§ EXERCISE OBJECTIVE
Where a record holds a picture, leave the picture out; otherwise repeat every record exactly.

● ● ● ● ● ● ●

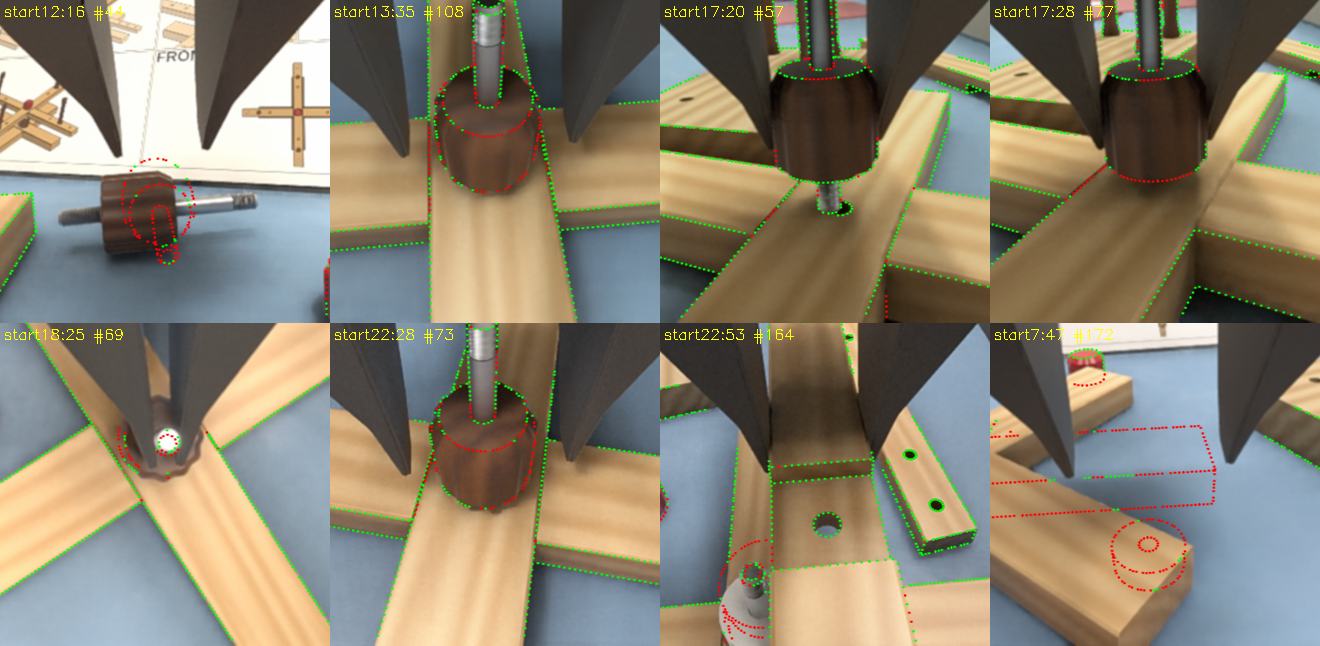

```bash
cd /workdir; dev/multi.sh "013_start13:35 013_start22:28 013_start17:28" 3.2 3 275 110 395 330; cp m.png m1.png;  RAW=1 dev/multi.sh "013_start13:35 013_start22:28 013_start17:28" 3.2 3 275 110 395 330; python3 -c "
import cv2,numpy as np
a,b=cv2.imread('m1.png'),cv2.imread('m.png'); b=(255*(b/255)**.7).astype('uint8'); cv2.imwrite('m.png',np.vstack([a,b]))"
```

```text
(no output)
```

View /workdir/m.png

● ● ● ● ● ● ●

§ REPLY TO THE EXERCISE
```bash
cd /workdir; dev/multi.sh "013_start13:35 013_start22:28 013_start17:28" 3.2 3 275 110 395 330; cp m.png m1.png;  RAW=1 dev/multi.sh "013_start13:35 013_start22:28 013_start17:28" 3.2 3 275 110 395 330; python3 -c "
import cv2,numpy as np
a,b=cv2.imread('m1.png'),cv2.imread('m.png'); b=(255*(b/255)**.7).astype('uint8'); cv2.imwrite('m.png',np.vstack([a,b]))"
```

```text
(no output)
```

View /workdir/m.png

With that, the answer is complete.